Marco Polo si aggira per la mia città, l’ho riconosciuto dagli occhi chiusi. Ferma la gente per strada, chiede di poter indossare le loro giacche. Un tentativo ipotetico di altra vita senza l’esistenza di Marte. Solo così potrebbe salvare il suo futuro ed essere un giorno un’altra anima in un’altra città. Essere qualcosa di altro in un altrove. E tutta la vita che non è stata? Forse sarà. E tutta la vita che è andata perduta? L’occasione che potrebbe ancora essere.

Il viaggio di oggi è il desiderio di ritrovare e ritrovarsi in un futuro. Città invisibili, città possibili. Vite invisibili, vite possibili. Domani, forse, in quel mondo impossibile, fra l’umanità impossibile. Quelle città attraversate con la mente da Marco Polo sono molto più reali di quelle viaggiate e raccontate nei libri di storia. Un pezzettino di specchio da dove guardarsi indietro e immaginarsi ogni solco di pelle futura. E tutto quello che non abbiamo avuto, tutto quello che non abbiamo voluto.

In questa commozione del silenzio Marco Polo apre la sua valigia e lascia parlare ogni souvenir. Un bazar di guerra, di poesia, di mare, di satelliti, di paure, di piccole felicità.

Il mercatino del tempo felice. Sabbie colorare, erbe da fumare e bere. Stoffe odoranti di corpi amati. E tutto il vuoto dello stupore di Kublai resta nella fuga di sentirsi immobile, mai nato, fermo in quella città senza vita dove l’immaginazione non basta a scrivere una canzone.

Il sultano ci provava a reinventarsi una memoria ascoltando la fisicità degli oggetti mostrati da Marco Polo. Il pensiero è un mare, trasporta cose in luoghi lontani. Futuri. Le cose si fanno parola, si fanno pensiero, si fanno ricordo. Il mare ce li ha portati fino a qui.

Fra le città che erano allora invisibili ed oggi possibili. E si può sentire il gusto di ogni vocale e consonante che, masticate tra il palato e la lingua, diventano suono e voce di un mondo che non abbiamo visto ma che ricordiamo e possiamo reinventare.

Marco Polo nella banconota da 1000 lire

La geografia delle città invisibili

La geografia delle città invisibili si spezza allo strappo della memoria per ogni libro di Italo Calvino venduto al banco, nostalgia insieme alla collezione di vecchie banconote di mille lire che ci ricordano il gusto dei gelati blob. Kublai, il Gran Kan non è mai esistito, per questo è reale. Ogni segno, ogni domanda, ogni interrogativo, ogni risposta è nelle pagine girate dal vento.
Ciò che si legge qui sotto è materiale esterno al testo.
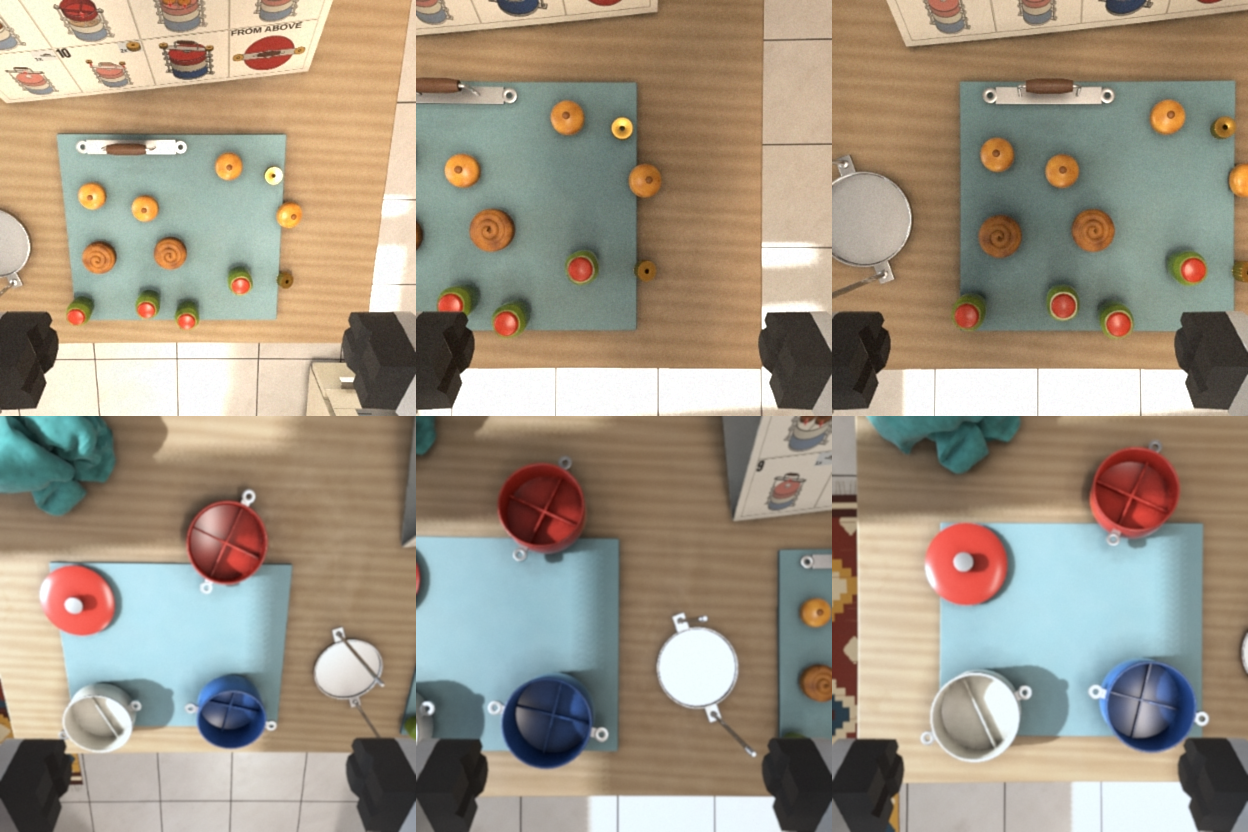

Marco Polo è l’abito indossato ad ogni carnevale per reinvintarmi una vita. E dov’è finito il futuro? Su quali rocce si è infranto? Dove le parole si sono stagliate in mille pezzi di vite attese?

Ogni pezzo di immaginazione perfetta ora giace nascosto nei libri spediti. A viaggiare sono stati solo i libri. Le città invisibili sono ogni volume letto di notte al lume di una torcia nascosta sotto le lenzuola orientali.

Ogni impero è il suo confine interrotto da un nuovo viaggio, un segnale mesciuto allo spazio, al tempo, alla ricerca infinita e smisurata di uno specchio rotto.

La bellezza dell’imperfezione. Il viaggio dentro ognuno di noi. La fine ed il confine.